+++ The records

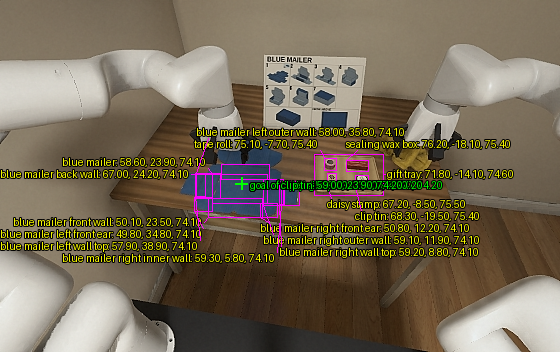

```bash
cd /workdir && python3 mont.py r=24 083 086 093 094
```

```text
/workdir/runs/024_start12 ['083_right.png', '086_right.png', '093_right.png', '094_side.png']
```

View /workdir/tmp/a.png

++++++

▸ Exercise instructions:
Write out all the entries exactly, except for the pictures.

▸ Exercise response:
```bash
cd /workdir && python3 mont.py r=24 083 086 093 094
```

```text
/workdir/runs/024_start12 ['083_right.png', '086_right.png', '093_right.png', '094_side.png']
```

View /workdir/tmp/a.png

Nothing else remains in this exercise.